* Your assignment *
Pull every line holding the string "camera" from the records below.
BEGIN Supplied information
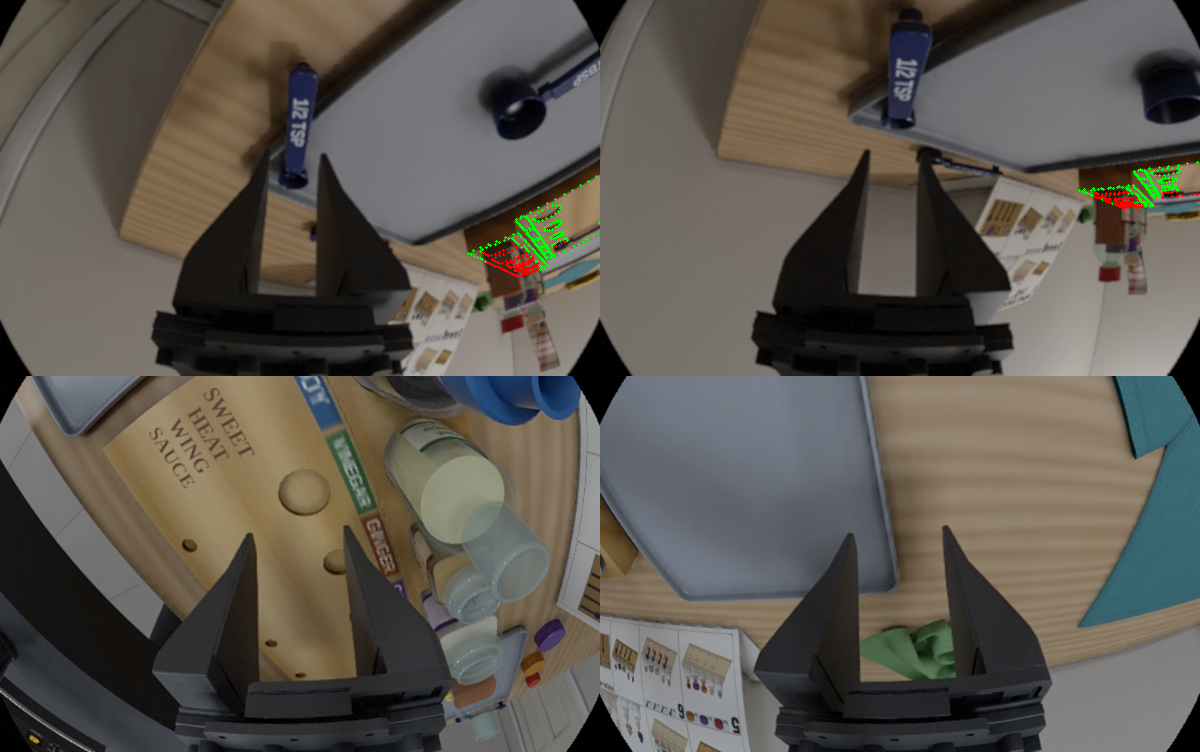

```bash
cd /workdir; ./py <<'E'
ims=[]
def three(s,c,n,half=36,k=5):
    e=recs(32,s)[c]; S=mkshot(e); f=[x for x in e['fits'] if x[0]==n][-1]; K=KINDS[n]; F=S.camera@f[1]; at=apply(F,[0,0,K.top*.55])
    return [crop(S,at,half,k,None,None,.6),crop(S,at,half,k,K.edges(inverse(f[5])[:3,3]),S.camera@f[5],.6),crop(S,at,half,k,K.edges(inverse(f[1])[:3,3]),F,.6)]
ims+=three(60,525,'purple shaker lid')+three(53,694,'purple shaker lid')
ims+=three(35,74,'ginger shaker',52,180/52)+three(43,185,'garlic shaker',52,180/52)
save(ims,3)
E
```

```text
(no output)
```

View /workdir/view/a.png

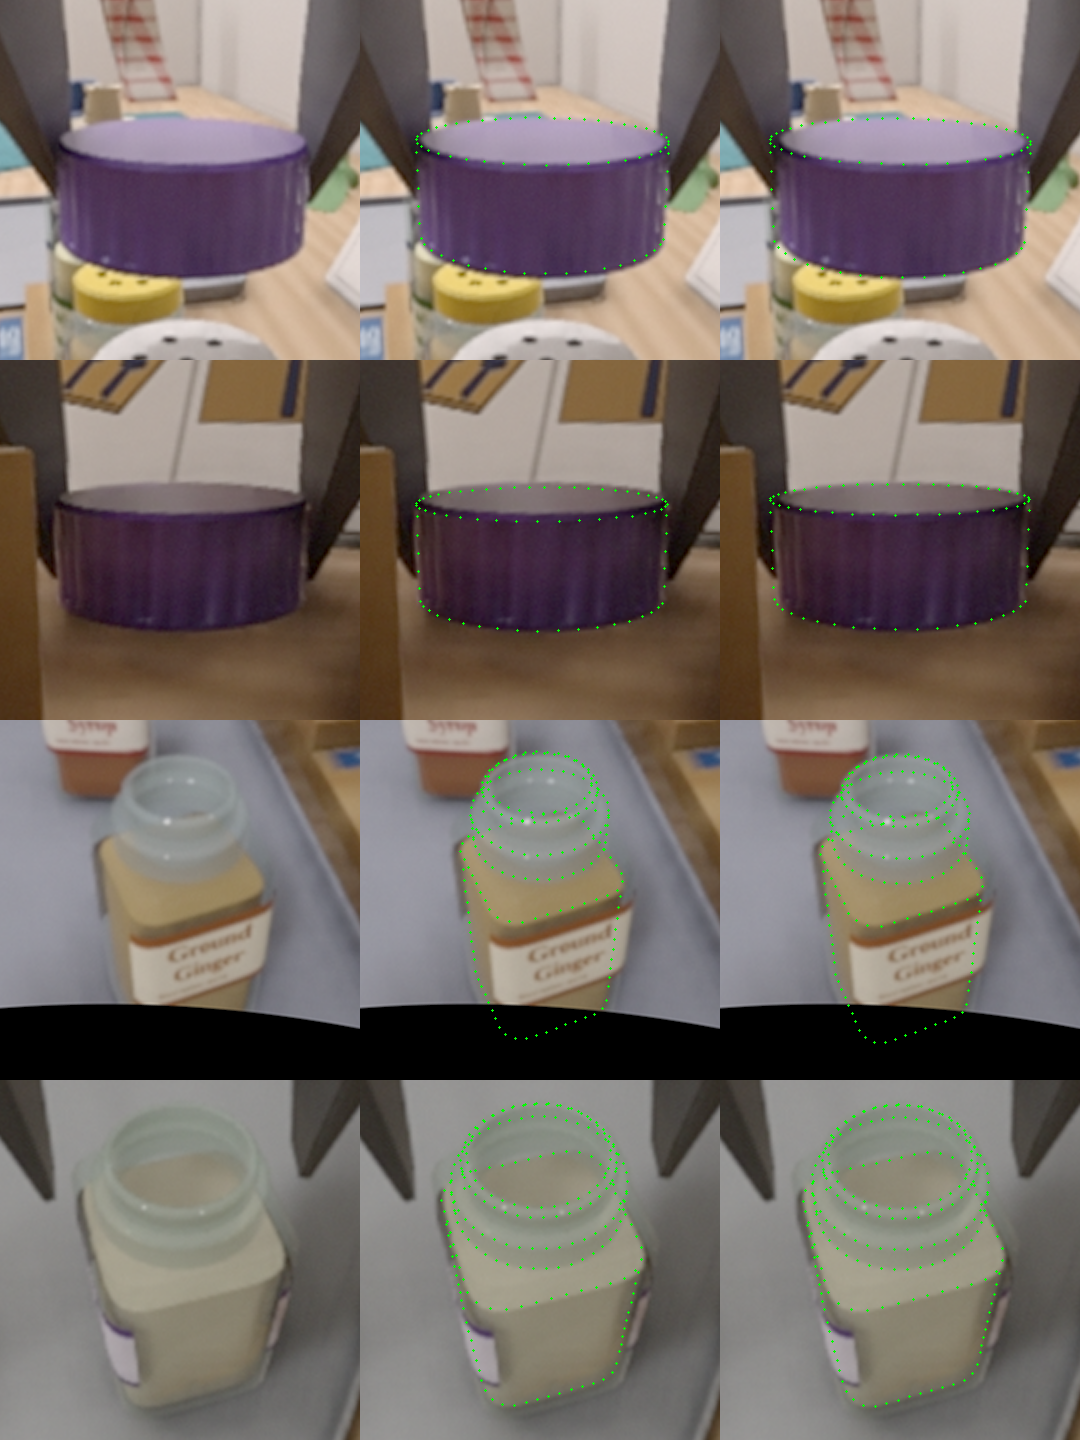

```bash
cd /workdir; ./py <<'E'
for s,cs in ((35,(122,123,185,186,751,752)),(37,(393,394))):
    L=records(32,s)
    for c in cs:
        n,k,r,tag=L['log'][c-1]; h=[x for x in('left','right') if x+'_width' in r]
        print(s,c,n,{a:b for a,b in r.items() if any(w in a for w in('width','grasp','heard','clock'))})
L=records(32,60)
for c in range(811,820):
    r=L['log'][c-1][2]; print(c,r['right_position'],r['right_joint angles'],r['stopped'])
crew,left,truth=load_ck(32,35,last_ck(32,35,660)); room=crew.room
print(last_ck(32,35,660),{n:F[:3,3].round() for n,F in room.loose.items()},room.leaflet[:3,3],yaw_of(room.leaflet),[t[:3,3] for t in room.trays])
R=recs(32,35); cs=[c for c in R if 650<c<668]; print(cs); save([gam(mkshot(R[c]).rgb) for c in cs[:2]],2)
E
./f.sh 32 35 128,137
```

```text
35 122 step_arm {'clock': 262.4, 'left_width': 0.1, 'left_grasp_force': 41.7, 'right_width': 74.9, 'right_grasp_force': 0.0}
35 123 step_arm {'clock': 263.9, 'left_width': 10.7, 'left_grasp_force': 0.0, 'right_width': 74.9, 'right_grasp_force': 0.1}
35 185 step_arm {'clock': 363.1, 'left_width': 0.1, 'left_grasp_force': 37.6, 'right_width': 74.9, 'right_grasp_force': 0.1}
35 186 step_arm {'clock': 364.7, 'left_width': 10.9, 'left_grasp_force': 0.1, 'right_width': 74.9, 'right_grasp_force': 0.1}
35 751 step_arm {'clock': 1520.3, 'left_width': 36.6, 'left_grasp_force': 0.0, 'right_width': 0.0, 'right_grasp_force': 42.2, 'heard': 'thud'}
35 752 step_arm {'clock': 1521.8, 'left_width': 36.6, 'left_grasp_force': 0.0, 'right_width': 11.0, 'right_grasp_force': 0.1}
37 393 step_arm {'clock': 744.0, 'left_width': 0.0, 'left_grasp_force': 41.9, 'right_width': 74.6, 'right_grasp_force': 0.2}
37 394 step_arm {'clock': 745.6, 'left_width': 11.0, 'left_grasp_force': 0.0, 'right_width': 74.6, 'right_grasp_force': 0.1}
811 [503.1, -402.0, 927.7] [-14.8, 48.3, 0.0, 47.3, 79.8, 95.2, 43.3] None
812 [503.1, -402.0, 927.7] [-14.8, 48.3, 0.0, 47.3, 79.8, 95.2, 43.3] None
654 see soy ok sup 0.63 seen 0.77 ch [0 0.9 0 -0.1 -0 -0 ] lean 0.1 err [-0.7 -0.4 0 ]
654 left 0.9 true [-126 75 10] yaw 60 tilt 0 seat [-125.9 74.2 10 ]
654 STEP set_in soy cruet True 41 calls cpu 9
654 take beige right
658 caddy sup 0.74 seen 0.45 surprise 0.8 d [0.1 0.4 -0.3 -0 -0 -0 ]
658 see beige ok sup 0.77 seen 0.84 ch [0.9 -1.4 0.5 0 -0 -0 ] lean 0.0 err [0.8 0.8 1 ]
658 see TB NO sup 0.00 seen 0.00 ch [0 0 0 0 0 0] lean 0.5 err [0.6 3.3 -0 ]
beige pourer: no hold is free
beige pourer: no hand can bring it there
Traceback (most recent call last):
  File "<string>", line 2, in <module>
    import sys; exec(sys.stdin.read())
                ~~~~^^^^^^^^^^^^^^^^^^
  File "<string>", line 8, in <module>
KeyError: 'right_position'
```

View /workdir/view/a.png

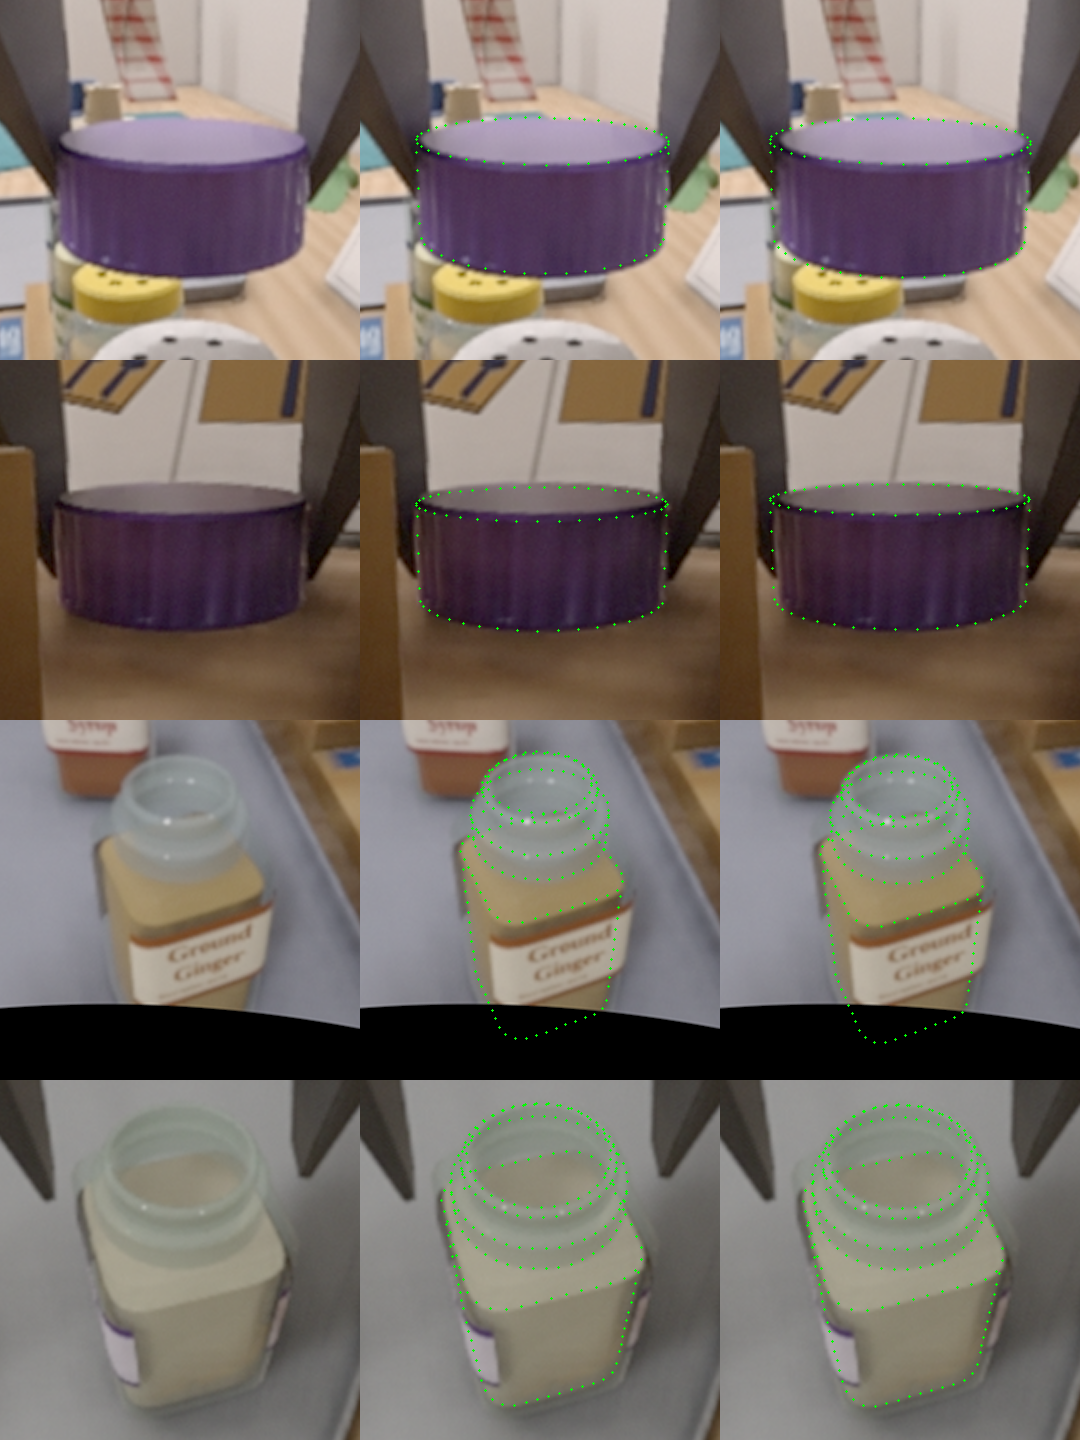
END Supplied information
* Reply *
    e=recs(32,s)[c]; S=mkshot(e); f=[x for x in e['fits'] if x[0]==n][-1]; K=KINDS[n]; F=S.camera@f[1]; at=apply(F,[0,0,K.top*.55])
    return [crop(S,at,half,k,None,None,.6),crop(S,at,half,k,K.edges(inverse(f[5])[:3,3]),S.camera@f[5],.6),crop(S,at,half,k,K.edges(inverse(f[1])[:3,3]),F,.6)]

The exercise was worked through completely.